Unstereotyped and uncategorized, Matt and Kim will bring this gore-tinged dance party to UCLA at 7 p.m. in the Cooperage, at a show presented by the Campus Events Commission.
Obviously their dually written songs and openly exposed dating life is something other than a shared opportunity for cuddly fan voyeurism. Instead, it’s an opportunity to clash with what is comfortably accepted as just upbeat or cute.
The aforementioned video for the song “5K” is an underground number shot with gallons of fake blood and starring only close friends of the band.
“5K” revolves around a story line of Johnson being hacked to pieces as his winning smile continues to shine through the gore. Meanwhile, keyboard riffs are played by arm stumps.
At one point in the video, audience members begin mimicking the bloodbath, insinuating the easily-influenced mind-set of, “That’s kind of cool. We’re seeing this band do it, now we’re going to do it,” as Johnson describes it.
Underneath the obvious emulation is a jab at the trendiness and mindless fad-following that the band is subtly satirizing in the video.
It seems that Johnson and Schifino have a right to discuss proper fan fellowship, as their saturated MySpace account holds proof of both the odd fact that most kids want to nuzzle them to death like baby kittens on a grandma sweater and yet are also willing to drive unheard-of distances and climb barbed wire to attend spur-of-the-moment shows.
“We tend to prefer not playing to sterile club situations. We like playing art spaces and warehouses and things like that,” Johnson said. “People just find us.”
Their fans were even treated to an exact address of the duo’s residence, with the cover art for their self-titled EP prominently displaying the New York-based music duo’s postal address, a candidly honest symbol of the duo’s heart-on-your-sleeve aesthetic.
After several “sexual solicitations from minors,” as Johnson called them, and other such nonsense (Johnson assures there was no anthrax), the fledgling independent band realized it was no longer just an innocuous blip on the music scene, but rather a hotly-desired commodity by big-name record labels and sociopathic fans alike.
Yet Johnson and Schifino were still wary of binding record contracts that could potentially limit their creativity.
“I’m still kind of freaked out by the idea of someone else owning our song that we wrote, owning our art,” Johnson said.

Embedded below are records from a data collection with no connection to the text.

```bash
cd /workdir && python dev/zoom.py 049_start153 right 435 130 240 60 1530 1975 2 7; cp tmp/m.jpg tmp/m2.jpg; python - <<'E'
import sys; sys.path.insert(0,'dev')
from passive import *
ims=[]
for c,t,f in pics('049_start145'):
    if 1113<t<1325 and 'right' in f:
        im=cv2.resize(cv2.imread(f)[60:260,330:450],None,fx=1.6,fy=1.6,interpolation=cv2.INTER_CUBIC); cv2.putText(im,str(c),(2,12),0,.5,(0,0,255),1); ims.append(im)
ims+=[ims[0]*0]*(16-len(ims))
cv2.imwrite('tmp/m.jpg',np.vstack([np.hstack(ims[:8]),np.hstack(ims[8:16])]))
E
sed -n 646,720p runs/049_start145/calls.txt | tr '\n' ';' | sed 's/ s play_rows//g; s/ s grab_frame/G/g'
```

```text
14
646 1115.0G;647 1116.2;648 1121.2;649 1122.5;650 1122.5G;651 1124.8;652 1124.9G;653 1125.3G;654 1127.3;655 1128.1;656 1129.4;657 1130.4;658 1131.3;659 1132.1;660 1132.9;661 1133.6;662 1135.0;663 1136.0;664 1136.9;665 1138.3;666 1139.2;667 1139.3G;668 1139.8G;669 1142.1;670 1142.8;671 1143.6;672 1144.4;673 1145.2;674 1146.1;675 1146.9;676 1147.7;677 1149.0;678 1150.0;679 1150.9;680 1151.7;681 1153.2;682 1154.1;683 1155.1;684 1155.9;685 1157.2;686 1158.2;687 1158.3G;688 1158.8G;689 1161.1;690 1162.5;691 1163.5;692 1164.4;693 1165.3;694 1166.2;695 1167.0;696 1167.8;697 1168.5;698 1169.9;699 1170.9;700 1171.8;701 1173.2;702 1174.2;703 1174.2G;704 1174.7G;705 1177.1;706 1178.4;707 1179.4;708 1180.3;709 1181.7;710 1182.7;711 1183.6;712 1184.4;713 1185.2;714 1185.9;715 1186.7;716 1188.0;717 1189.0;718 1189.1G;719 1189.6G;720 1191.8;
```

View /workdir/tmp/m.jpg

The idea of someone preventing you from expressing your own ideas by contract alone is unsettling to say the least, and one that Johnson finds problematic.
“It’s not like (the record labels) were sitting down at night with a notepad and writing that song,” Johnson said.
As much as can be maintained from a musically honest point of view, Matt and Kim might as well be some sort of George Washington-esque Siamese twins.
Despite a turn from the blood-drinking punk brashness of bands such as The Casualties to top-40 hip-hop, Johnson claims that both he and Schifino stay true to their earlier beliefs by keeping their melodies simple and compelling, or at least as much as a minimalist house beat can be mimicked by Schifino’s drum set or a cut-and-run punk riff can be pepped up by a keyboard equivalent.
Coming from musical backgrounds as divergent as Johnson’s politically charged punk childhood and Schifino’s stint in the straight-edge house music scene, in order to consolidate into a prospective MTV hit-churning pop monster, Johnson is honest about the concessions that he and Kim have had to make.
“I came to mainstream music when I stopped being narrow-minded,” Johnson said.